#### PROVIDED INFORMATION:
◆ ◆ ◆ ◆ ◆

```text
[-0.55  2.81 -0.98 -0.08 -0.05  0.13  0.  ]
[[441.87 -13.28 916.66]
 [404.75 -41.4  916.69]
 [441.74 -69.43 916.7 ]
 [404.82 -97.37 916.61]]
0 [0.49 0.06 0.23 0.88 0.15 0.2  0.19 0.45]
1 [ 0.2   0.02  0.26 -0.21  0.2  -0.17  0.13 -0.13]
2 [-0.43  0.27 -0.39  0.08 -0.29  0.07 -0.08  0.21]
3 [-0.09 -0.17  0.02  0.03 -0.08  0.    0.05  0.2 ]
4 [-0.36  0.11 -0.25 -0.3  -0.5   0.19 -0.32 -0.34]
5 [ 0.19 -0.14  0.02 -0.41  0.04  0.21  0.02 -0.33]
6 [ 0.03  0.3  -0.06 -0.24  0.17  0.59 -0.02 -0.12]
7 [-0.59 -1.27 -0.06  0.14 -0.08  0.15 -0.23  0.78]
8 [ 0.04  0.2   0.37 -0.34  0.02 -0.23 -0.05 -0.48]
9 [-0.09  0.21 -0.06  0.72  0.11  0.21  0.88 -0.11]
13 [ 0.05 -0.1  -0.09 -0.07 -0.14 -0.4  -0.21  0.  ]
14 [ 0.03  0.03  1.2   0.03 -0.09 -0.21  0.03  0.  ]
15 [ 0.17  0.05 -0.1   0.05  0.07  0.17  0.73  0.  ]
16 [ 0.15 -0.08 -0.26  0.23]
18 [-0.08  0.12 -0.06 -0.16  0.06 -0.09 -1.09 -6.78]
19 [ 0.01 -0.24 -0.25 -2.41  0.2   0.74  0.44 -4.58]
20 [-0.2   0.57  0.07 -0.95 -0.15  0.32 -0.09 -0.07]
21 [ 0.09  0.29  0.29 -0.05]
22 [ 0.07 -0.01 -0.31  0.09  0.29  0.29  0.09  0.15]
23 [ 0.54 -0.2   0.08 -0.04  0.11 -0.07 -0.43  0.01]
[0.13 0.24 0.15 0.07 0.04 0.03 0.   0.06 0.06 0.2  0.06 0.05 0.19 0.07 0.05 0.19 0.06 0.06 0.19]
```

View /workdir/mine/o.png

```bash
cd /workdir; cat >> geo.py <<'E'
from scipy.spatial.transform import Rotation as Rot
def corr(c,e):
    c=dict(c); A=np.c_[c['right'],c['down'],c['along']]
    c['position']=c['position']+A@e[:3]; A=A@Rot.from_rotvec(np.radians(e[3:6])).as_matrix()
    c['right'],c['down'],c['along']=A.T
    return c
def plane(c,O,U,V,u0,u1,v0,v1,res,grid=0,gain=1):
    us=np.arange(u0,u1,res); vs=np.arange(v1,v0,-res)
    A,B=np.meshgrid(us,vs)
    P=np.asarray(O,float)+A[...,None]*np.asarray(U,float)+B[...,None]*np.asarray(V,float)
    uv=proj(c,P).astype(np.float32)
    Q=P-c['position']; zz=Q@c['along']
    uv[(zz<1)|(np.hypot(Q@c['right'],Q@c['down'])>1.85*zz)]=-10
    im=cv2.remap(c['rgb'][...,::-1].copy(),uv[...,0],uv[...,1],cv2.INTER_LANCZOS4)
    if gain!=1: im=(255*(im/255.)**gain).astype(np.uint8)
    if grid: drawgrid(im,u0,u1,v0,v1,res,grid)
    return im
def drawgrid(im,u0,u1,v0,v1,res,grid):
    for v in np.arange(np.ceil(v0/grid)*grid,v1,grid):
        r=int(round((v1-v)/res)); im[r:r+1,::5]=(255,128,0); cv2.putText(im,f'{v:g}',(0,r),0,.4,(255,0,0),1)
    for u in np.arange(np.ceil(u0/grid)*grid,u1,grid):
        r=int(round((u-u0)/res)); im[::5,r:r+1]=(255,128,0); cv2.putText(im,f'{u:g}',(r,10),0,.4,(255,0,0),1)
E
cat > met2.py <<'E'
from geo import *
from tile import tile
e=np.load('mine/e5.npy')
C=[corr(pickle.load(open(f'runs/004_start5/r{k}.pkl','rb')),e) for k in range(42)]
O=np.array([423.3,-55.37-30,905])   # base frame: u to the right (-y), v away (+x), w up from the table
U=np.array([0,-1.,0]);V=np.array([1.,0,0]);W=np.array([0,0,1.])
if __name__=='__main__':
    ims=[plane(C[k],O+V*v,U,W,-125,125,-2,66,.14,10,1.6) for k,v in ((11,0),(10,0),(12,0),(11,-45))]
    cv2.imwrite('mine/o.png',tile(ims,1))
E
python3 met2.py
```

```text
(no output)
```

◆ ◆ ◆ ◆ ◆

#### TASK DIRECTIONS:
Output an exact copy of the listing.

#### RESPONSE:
```text
[-0.55  2.81 -0.98 -0.08 -0.05  0.13  0.  ]
[[441.87 -13.28 916.66]
 [404.75 -41.4  916.69]
 [441.74 -69.43 916.7 ]
 [404.82 -97.37 916.61]]
0 [0.49 0.06 0.23 0.88 0.15 0.2  0.19 0.45]
1 [ 0.2   0.02  0.26 -0.21  0.2  -0.17  0.13 -0.13]
2 [-0.43  0.27 -0.39  0.08 -0.29  0.07 -0.08  0.21]
3 [-0.09 -0.17  0.02  0.03 -0.08  0.    0.05  0.2 ]
4 [-0.36  0.11 -0.25 -0.3  -0.5   0.19 -0.32 -0.34]
5 [ 0.19 -0.14  0.02 -0.41  0.04  0.21  0.02 -0.33]
6 [ 0.03  0.3  -0.06 -0.24  0.17  0.59 -0.02 -0.12]
7 [-0.59 -1.27 -0.06  0.14 -0.08  0.15 -0.23  0.78]
8 [ 0.04  0.2   0.37 -0.34  0.02 -0.23 -0.05 -0.48]
9 [-0.09  0.21 -0.06  0.72  0.11  0.21  0.88 -0.11]
13 [ 0.05 -0.1  -0.09 -0.07 -0.14 -0.4  -0.21  0.  ]
14 [ 0.03  0.03  1.2   0.03 -0.09 -0.21  0.03  0.  ]
15 [ 0.17  0.05 -0.1   0.05  0.07  0.17  0.73  0.  ]
16 [ 0.15 -0.08 -0.26  0.23]
18 [-0.08  0.12 -0.06 -0.16  0.06 -0.09 -1.09 -6.78]
19 [ 0.01 -0.24 -0.25 -2.41  0.2   0.74  0.44 -4.58]
20 [-0.2   0.57  0.07 -0.95 -0.15  0.32 -0.09 -0.07]
21 [ 0.09  0.29  0.29 -0.05]
22 [ 0.07 -0.01 -0.31  0.09  0.29  0.29  0.09  0.15]
23 [ 0.54 -0.2   0.08 -0.04  0.11 -0.07 -0.43  0.01]
[0.13 0.24 0.15 0.07 0.04 0.03 0.   0.06 0.06 0.2  0.06 0.05 0.19 0.07 0.05 0.19 0.06 0.06 0.19]
```

View /workdir/mine/o.png

```bash
cd /workdir; cat >> geo.py <<'E'
from scipy.spatial.transform import Rotation as Rot
def corr(c,e):
    c=dict(c); A=np.c_[c['right'],c['down'],c['along']]
    c['position']=c['position']+A@e[:3]; A=A@Rot.from_rotvec(np.radians(e[3:6])).as_matrix()
    c['right'],c['down'],c['along']=A.T
    return c
def plane(c,O,U,V,u0,u1,v0,v1,res,grid=0,gain=1):
    us=np.arange(u0,u1,res); vs=np.arange(v1,v0,-res)
    A,B=np.meshgrid(us,vs)
    P=np.asarray(O,float)+A[...,None]*np.asarray(U,float)+B[...,None]*np.asarray(V,float)
    uv=proj(c,P).astype(np.float32)
    Q=P-c['position']; zz=Q@c['along']
    uv[(zz<1)|(np.hypot(Q@c['right'],Q@c['down'])>1.85*zz)]=-10
    im=cv2.remap(c['rgb'][...,::-1].copy(),uv[...,0],uv[...,1],cv2.INTER_LANCZOS4)
    if gain!=1: im=(255*(im/255.)**gain).astype(np.uint8)
    if grid: drawgrid(im,u0,u1,v0,v1,res,grid)
    return im
def drawgrid(im,u0,u1,v0,v1,res,grid):
    for v in np.arange(np.ceil(v0/grid)*grid,v1,grid):
        r=int(round((v1-v)/res)); im[r:r+1,::5]=(255,128,0); cv2.putText(im,f'{v:g}',(0,r),0,.4,(255,0,0),1)
    for u in np.arange(np.ceil(u0/grid)*grid,u1,grid):
        r=int(round((u-u0)/res)); im[::5,r:r+1]=(255,128,0); cv2.putText(im,f'{u:g}',(r,10),0,.4,(255,0,0),1)
E
cat > met2.py <<'E'
from geo import *
from tile import tile
e=np.load('mine/e5.npy')
C=[corr(pickle.load(open(f'runs/004_start5/r{k}.pkl','rb')),e) for k in range(42)]
O=np.array([423.3,-55.37-30,905])   # base frame: u to the right (-y), v away (+x), w up from the table
U=np.array([0,-1.,0]);V=np.array([1.,0,0]);W=np.array([0,0,1.])
if __name__=='__main__':
    ims=[plane(C[k],O+V*v,U,W,-125,125,-2,66,.14,10,1.6) for k,v in ((11,0),(10,0),(12,0),(11,-45))]
    cv2.imwrite('mine/o.png',tile(ims,1))
E
python3 met2.py
```

```text
(no output)
```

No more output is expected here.